В стороне замаячил большой стог старого сена, огороженный жердями. На осиновых кольях, прикорнув от жары, сизыми пухлыми комьями покоились вяхири, большие лесные голуби. Было до стога не меньше километра. Братья, зная сторожкость птиц, не захотели идти к ним с ружьями. Предложили мне. Куда девалась моя усталость! Жадно схватив шомполку, сгорбившись в три погибели, я быстро зашагал к стогу. Голуби слетели шагов за двести. Я повернул обратно. Братья трунили надо мной:
– Ты бы полз. Какой же ты охотник! Прешься открыто, как верблюд на водопой.
Было горько, обидно. Захотелось еще сильнее пить. Тело горело. Но вот опять в стороне стог, а около него четыре сизых витютеня. Я снова крадусь к ним, – опять безрезультатно.
– А что, если мы дадим тебе ружье, – спрашивает брат, – и два заряда, вернешься ты с Шариком снова на болота?
– Давай пять зарядов, тогда вернусь!
– Нет, два заряда и, если хочешь, оба ружья.
– Пять зарядов и одно ружье, – твердил я упрямо. Я в самом деле, несмотря на смертельную усталость, готов был повернуть обратно.
В сумерки уже мы кое-как добрались до дома.
Шомполка наша в тот год пришла в ветхость. Как-то, сбирая алую малину по горным овражкам, мы выпугнули выводок тетеревов, рассевшихся по молодому ольшанику. Брат прицелился.

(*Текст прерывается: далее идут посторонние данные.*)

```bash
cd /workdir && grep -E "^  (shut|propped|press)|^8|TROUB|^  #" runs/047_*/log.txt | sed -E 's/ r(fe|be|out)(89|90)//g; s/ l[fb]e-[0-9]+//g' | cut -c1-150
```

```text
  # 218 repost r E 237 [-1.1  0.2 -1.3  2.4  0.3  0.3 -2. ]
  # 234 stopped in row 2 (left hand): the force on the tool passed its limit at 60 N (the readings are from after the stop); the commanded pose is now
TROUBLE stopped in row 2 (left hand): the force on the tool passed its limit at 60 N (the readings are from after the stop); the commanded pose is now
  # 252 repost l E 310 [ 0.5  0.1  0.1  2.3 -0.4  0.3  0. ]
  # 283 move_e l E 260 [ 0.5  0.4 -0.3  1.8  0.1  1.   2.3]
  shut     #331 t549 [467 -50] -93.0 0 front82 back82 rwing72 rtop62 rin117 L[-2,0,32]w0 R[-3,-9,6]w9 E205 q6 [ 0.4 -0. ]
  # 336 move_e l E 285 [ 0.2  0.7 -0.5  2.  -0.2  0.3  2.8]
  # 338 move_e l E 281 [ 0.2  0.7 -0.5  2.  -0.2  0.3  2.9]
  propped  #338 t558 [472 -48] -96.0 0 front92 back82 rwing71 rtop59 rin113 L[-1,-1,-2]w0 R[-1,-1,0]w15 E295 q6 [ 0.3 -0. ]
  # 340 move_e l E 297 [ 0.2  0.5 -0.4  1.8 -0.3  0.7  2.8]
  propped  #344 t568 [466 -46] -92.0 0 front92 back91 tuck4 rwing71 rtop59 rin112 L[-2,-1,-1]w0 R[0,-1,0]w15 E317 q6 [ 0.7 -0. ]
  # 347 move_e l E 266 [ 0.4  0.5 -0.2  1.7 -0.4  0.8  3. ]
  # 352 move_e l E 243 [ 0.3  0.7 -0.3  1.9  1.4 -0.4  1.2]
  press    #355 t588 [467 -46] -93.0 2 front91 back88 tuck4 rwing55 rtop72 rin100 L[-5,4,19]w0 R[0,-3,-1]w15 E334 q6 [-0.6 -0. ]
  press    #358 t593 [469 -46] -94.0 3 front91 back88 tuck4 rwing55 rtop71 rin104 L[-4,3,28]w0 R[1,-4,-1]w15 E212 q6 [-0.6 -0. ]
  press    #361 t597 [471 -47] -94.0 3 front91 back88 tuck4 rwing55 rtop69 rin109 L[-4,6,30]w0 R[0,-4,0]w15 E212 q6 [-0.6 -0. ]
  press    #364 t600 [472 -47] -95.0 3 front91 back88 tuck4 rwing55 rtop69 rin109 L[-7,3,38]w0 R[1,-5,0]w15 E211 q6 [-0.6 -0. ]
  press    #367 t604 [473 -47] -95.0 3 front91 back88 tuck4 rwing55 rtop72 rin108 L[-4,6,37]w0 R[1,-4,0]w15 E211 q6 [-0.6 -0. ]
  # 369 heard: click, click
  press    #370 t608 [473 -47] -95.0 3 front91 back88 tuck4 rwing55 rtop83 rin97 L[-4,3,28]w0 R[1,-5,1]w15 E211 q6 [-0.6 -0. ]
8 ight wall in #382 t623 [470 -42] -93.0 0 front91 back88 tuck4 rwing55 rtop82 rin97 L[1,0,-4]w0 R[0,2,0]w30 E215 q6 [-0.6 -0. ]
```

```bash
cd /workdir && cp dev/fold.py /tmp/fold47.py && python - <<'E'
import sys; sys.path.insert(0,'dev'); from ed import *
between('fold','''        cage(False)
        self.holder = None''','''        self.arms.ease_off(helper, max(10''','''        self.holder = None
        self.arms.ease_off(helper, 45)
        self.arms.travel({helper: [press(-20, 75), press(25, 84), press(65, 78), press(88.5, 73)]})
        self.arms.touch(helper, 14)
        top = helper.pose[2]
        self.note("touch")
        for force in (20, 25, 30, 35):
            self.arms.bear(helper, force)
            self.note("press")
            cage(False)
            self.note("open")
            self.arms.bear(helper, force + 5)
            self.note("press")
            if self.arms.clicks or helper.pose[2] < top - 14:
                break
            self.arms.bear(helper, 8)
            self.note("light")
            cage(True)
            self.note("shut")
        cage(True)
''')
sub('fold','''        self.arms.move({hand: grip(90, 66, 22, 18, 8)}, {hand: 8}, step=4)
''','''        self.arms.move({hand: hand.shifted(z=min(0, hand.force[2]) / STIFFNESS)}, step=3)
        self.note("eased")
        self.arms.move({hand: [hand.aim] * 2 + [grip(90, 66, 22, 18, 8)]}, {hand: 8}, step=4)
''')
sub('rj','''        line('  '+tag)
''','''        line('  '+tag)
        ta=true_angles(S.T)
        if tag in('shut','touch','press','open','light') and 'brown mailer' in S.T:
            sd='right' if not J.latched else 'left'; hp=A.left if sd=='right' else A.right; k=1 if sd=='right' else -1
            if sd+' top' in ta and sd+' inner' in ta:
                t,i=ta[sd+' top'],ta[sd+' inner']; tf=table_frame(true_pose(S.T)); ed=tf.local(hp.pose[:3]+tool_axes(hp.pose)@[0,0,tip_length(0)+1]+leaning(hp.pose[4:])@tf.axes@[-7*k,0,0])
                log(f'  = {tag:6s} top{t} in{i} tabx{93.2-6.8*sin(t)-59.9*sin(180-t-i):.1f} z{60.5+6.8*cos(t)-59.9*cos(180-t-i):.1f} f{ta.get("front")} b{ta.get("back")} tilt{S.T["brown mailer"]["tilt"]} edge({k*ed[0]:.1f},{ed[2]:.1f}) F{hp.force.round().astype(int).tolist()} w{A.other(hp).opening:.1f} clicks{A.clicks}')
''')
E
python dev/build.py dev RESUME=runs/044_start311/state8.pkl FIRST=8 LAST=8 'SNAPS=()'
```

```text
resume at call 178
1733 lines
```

Вместо выстрела я услыхал стук курка по втулетке. Осечка! И так раз пять. Я принялся тогда швырять в птиц камнями. Они пригибали головы, когда камень пролетал очень близко, но не улетали. Брат подсыпал пороху «на полку», переменил пистон и наконец выстрелил. Одного тетерева убил, но у ружья треснула шейка ложи. Мы вправили расколотую ложу в развилы дерева и стали бахать из него, как из крепостного орудия. Но после этого с ним уже опасались охотиться. Отец продал его при отъезде из Михайловского плотнику Елизару за полтора целковых, а в придачу оставил ему и яростного Шарика.
2. Хутор Шубинский
Когда мне исполнилось тринадцать лет, отец перебрался на хутор Шубинский Орского уезда, где мы и прожили больше двадцати лет. Здесь прошла моя юность. Сюда я не раз приезжал охотиться взрослым человеком. В Шубине я стал заправским охотником, получив наконец, когда мне исполнилось шестнадцать лет, в полное свое распоряжение ружье. Это была длинная берданка, «уточница», выписанная отцом опять с Ижевского завода.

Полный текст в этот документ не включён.